Reporter's Notebook


by John Biewen

The proposition: To team up with a print journalist and make radio out of his reporting on surveillance technologies, national security and privacy. Robert O'Harrow was still very much in the middle of his own explorations, so I joined him on a sort of quest to understand some major but little understood changes in our country after the September 11 terror attacks. The result: A fascinating journey inside the nation's new surveillance society. Along the way, the two of us discovered and rediscovered a shared set of questions and conclusions.

Robert O'Harrow, Jr. and John Biewen

Bob O'Harrow is a distinguished Washington Post Reporter on a year's leave to write his book, No Place to Hide. The Center for Investigative Reporting brought Bob together with ARW to make a companion radio documentary. My own dawning understanding of the world Bob was exploring makes a pretty good metaphor for the topic itself. From a thousand dizzying and seemingly disconnected data points, a rather simple but disturbing picture eventually emerged.

Bob began educating me about data companies I'd never heard of - companies with forgettable names like ChoicePoint, Acxiom, and Seisint. We explored the world of biometrics: face-recognition and electronic fingerprinting, and efforts to identify you and me from the mass of humanity by our unique ways of walking. I read Bob's draft chapters about the credit bureaus and identity theft, and also about the swift passage of the Patriot Act after 9/11. I gradually learned to distinguish among the various colorful geniuses who'd invented these technologies and headed these shadowy companies.

For a time I was lost among the trees. But as we talked after long days of reporting, we tried ways of telling a simpler story, of capturing the larger meaning in all this information, the many amazing changes taking place. As a mental exercise, one day in early 2004 I sat down and dashed off a note to myself in the form of a hypothetical scenario:

What if, a few years ago, the president had given a major address to the nation and said:

We face grave threats from abroad, and at home. Millions of people around the world hate America and want to destroy us. Without doubt, some of those people are living on our soil.

To respond to this threat, I've asked Congress to create a new Department of Surveillance. Employing tens of thousands of workers across the country, this new department will gather information on all Americans and all foreigners living in America. It will monitor many of your movements and purchases, your medical records, your associations, your reading and travel habits, and much more. The Department will create powerful computer programs that will allow authorities to find patterns in the behavior of each and every American, so we may identify those among us who behave suspiciously and require greater scrutiny.

I pledge that by 2005, law enforcement officials anywhere in America will be able to enter your name into a computer, and in seconds receive a detailed dossier on you. This data will also be used to rate the likelihood that any person living in America will commit crimes or acts of terrorism. (Most of the data gathered by the Surveillance Department will also be available to businesses and members of the public at a reasonable charge.)

The aim is simple: personal and national security. Our surveillance society will be a safer society.

Would Americans have consented? Even after 9/11, would we consciously agree to have our heretofore-private information gathered and shared in this way if the choice were presented to us plainly?

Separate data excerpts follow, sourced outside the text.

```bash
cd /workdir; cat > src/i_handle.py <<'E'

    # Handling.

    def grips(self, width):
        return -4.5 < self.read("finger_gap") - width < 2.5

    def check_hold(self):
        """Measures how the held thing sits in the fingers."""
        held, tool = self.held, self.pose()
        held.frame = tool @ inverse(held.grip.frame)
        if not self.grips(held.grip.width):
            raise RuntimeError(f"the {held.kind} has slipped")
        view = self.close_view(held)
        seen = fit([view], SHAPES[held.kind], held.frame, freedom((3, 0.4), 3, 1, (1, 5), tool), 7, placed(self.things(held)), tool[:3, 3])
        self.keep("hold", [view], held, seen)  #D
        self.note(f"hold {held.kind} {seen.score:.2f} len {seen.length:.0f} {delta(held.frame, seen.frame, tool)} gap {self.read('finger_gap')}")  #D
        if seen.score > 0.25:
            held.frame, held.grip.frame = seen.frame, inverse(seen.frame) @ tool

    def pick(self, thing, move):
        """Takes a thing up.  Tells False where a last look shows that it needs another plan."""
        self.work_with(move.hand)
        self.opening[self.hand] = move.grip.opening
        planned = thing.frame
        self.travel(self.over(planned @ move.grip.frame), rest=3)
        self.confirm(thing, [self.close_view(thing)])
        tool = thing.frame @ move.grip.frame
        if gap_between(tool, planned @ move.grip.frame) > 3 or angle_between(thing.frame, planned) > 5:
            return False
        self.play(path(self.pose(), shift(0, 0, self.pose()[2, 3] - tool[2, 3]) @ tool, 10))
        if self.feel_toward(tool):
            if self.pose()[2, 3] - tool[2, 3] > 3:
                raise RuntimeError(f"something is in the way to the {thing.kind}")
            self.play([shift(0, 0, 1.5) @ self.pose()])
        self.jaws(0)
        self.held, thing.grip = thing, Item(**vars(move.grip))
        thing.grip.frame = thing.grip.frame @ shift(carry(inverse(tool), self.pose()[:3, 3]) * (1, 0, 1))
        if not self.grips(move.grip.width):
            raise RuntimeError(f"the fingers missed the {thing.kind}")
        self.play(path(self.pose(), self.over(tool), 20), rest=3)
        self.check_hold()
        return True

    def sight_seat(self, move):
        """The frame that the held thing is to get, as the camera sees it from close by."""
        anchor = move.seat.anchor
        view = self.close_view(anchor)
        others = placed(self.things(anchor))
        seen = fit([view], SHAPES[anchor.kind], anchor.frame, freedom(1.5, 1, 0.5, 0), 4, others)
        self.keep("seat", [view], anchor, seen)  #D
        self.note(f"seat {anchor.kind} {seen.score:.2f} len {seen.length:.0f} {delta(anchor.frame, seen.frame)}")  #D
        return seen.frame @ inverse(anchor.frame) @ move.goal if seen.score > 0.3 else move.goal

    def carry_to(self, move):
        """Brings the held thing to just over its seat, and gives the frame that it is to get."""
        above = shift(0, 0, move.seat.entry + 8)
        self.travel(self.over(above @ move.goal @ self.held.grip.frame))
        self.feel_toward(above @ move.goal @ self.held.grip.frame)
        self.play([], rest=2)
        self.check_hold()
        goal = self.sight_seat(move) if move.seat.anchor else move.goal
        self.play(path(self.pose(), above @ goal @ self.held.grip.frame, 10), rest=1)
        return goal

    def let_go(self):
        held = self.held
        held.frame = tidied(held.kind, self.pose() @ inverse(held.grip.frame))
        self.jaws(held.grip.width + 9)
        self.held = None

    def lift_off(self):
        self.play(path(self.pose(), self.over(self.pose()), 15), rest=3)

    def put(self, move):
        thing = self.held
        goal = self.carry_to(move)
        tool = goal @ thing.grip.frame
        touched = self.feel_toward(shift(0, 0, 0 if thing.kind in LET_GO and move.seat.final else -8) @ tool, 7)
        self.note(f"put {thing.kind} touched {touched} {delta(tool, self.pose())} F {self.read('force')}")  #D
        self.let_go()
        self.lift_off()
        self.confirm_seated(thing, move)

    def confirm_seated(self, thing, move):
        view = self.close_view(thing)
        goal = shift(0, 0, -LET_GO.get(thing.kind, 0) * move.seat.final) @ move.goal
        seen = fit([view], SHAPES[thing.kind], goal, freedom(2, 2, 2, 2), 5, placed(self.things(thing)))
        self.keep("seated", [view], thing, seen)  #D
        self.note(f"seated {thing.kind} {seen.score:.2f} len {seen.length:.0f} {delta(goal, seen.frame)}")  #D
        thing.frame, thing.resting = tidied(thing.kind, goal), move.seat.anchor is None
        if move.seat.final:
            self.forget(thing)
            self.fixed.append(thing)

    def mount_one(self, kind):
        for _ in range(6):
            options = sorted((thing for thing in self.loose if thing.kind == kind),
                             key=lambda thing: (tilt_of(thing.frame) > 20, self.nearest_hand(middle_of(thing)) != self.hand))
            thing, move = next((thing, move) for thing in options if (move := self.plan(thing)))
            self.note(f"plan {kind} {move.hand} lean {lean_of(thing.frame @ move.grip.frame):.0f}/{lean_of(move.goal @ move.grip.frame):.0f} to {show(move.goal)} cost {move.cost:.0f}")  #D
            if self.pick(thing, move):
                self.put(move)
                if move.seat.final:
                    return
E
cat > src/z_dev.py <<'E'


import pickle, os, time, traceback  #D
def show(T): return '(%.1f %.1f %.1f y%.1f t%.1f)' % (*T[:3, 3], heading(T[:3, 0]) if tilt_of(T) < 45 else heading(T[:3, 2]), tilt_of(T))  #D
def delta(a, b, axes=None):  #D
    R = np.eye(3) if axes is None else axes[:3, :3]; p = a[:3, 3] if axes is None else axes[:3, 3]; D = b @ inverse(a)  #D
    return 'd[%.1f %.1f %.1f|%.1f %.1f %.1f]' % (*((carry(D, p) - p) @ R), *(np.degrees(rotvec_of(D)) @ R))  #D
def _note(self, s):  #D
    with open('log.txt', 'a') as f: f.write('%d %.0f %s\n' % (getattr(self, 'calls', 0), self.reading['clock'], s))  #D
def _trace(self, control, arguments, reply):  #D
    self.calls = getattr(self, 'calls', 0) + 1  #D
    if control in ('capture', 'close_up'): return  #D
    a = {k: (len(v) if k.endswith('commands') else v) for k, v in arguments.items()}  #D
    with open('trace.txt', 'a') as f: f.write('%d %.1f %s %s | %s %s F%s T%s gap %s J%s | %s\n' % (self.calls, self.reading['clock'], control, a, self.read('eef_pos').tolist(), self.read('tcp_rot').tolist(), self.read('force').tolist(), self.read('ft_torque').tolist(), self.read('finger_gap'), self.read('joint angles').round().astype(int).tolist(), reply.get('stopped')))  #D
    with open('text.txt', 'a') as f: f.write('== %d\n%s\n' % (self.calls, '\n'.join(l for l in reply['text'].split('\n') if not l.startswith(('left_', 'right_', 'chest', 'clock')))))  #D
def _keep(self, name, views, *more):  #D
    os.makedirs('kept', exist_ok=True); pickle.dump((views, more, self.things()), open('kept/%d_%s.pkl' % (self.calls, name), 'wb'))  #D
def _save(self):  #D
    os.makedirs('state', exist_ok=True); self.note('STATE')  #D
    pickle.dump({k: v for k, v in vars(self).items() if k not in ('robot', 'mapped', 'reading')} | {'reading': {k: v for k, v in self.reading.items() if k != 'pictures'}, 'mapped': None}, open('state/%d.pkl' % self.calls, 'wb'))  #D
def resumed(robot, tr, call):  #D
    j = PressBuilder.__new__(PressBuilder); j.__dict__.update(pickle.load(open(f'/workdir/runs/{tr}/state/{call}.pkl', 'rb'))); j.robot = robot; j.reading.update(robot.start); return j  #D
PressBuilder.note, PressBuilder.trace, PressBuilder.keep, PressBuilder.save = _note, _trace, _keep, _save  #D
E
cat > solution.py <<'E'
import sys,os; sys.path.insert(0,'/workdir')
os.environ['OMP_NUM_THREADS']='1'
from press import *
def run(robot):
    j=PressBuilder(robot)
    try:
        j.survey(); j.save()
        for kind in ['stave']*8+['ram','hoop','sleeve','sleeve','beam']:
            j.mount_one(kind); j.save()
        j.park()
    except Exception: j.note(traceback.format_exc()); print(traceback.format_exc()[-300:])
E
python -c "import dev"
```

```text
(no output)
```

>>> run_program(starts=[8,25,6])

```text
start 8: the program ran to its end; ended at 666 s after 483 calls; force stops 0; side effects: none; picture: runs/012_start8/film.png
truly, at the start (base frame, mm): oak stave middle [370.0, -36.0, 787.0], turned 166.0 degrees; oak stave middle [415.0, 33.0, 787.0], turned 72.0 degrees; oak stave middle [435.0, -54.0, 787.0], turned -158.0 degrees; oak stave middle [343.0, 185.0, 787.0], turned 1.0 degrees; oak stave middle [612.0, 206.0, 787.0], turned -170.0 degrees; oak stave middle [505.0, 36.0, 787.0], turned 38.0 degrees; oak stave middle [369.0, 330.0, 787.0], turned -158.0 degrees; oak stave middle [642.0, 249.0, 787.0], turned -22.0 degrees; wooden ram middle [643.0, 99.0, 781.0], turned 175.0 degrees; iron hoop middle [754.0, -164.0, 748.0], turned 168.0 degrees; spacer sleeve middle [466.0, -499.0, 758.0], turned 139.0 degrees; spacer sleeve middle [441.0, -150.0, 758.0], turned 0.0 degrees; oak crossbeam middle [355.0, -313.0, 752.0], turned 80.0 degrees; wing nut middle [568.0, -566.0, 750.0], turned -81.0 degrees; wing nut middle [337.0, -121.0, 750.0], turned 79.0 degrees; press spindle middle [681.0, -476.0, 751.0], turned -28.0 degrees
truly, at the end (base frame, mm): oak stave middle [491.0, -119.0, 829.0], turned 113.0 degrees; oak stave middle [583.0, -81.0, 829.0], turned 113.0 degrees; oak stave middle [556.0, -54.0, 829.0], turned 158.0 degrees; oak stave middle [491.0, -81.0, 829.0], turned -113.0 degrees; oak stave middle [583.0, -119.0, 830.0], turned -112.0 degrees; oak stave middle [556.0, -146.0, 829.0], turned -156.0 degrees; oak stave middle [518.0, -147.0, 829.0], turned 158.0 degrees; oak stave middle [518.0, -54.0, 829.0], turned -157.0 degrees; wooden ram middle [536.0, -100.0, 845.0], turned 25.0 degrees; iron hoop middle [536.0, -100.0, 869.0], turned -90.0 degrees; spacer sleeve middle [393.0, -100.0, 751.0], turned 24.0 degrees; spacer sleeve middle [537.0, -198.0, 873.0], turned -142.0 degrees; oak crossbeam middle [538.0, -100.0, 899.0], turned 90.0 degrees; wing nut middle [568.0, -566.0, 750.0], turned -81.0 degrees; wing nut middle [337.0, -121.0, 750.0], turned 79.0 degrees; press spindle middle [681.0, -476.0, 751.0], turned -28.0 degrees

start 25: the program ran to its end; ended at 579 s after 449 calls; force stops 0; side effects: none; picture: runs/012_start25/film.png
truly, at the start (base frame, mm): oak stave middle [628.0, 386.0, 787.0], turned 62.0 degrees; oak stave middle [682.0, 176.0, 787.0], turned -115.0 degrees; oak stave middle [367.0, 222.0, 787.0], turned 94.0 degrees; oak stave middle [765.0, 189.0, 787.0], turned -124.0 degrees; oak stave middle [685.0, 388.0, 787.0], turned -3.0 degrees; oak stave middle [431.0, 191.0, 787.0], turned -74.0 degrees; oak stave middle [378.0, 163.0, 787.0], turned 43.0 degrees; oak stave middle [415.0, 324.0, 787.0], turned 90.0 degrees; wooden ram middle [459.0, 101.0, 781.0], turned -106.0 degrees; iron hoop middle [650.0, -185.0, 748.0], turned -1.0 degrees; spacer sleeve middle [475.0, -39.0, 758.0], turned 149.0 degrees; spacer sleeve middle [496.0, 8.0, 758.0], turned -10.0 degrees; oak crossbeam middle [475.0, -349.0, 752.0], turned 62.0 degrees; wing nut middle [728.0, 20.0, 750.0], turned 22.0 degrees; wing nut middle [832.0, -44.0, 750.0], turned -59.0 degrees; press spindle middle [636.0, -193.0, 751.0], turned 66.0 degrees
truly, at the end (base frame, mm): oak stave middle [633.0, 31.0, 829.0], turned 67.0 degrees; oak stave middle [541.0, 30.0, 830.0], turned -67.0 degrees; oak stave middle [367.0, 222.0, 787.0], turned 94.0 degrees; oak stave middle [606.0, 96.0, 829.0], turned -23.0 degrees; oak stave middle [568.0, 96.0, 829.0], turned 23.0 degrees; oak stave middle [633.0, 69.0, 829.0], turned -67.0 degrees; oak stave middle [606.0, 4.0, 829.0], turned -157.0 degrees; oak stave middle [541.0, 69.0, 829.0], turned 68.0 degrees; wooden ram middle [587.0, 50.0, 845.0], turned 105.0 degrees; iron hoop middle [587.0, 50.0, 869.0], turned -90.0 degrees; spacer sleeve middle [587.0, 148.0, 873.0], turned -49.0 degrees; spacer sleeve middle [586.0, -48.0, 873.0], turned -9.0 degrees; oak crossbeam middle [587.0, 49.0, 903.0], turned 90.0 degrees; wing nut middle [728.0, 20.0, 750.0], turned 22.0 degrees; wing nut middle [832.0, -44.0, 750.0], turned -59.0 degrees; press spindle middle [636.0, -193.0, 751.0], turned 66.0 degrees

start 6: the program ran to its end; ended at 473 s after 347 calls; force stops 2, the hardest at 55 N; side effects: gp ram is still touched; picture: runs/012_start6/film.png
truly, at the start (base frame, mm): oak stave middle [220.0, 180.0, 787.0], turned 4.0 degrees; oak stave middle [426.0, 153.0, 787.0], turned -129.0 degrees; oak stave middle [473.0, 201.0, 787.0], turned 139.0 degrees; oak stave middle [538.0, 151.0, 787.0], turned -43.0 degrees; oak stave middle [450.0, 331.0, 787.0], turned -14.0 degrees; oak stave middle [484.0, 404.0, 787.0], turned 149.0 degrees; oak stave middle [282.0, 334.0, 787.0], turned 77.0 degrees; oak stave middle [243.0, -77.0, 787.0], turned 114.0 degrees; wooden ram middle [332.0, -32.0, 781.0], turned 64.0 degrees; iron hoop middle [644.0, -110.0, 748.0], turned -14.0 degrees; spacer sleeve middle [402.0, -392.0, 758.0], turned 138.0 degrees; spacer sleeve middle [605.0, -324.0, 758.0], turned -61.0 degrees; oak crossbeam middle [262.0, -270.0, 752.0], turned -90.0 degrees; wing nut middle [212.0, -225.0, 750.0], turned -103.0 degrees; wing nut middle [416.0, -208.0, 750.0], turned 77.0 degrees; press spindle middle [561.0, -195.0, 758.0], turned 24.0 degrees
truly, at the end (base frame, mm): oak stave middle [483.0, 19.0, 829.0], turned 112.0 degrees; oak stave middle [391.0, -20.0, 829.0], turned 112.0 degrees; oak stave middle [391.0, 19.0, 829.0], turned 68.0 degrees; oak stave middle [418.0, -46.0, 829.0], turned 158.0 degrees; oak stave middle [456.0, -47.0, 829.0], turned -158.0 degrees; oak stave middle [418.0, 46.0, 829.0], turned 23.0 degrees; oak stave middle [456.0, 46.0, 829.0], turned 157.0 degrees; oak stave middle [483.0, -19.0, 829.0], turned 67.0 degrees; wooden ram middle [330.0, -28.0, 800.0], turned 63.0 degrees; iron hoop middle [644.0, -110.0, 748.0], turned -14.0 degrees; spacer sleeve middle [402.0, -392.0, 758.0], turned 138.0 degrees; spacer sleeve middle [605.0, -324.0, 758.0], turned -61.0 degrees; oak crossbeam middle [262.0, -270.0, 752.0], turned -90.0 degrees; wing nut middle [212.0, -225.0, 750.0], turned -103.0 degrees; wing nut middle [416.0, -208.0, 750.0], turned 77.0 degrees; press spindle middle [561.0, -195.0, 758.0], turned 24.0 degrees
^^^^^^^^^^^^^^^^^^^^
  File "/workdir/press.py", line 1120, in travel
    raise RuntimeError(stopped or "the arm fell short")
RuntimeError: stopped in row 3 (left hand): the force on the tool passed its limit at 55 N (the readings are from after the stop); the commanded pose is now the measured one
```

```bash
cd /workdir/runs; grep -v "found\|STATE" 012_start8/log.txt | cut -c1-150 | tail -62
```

The above speech was never given, of course. But as I came to understand during my journalistic quest with Bob, the society described by this imaginary president is rapidly coming to pass. The stand-in for the Surveillance Department? Companies like ChoicePoint, Acxiom, Seisint, and Lexis-Nexis working closely with the FBI, NSA, CIA and other national security and law enforcement agencies. Most of these companies don't make much effort to tell the world exactly what they do. And because they are not government agencies, they're largely unaccountable to the public. So far, a full-fledged national debate that would have followed such a presidential address has not happened. The surveillance society is becoming a matter of fact without most Americans understanding it or having any say in the matter.

The threat of terrorism is real. It would be too simple and even foolish to simply ban the use of information technologies by law enforcement and national security agencies. But we need a vigorous debate about where to draw the lines, one that addresses the potential costs of these changes. How do we prevent wrongful monitoring and mistaken prosecutions based on the use of data-mining tools? Who's accountable?

The majority of us (perhaps those of us, for example, without Muslim-sounding names) aren't likely to have an FBI agent show up at our door. Still, we all have a stake in the debate. To quote Robert O'Harrow from No Place to Hide, the book:

"Surveillance comes with a price. It dulls the edge of public debate, imposes a sense of conformity and introduces the uneasy feeling of being watched. It chills culture and stifles dissent. ... The new legal authorities and the government's partnership with private information companies now pose a direct threat to this three-decade-old effort toward openness. ... Their capabilities have raced far ahead of the nation's understanding and laws. The legacy of these efforts will be with us for many years."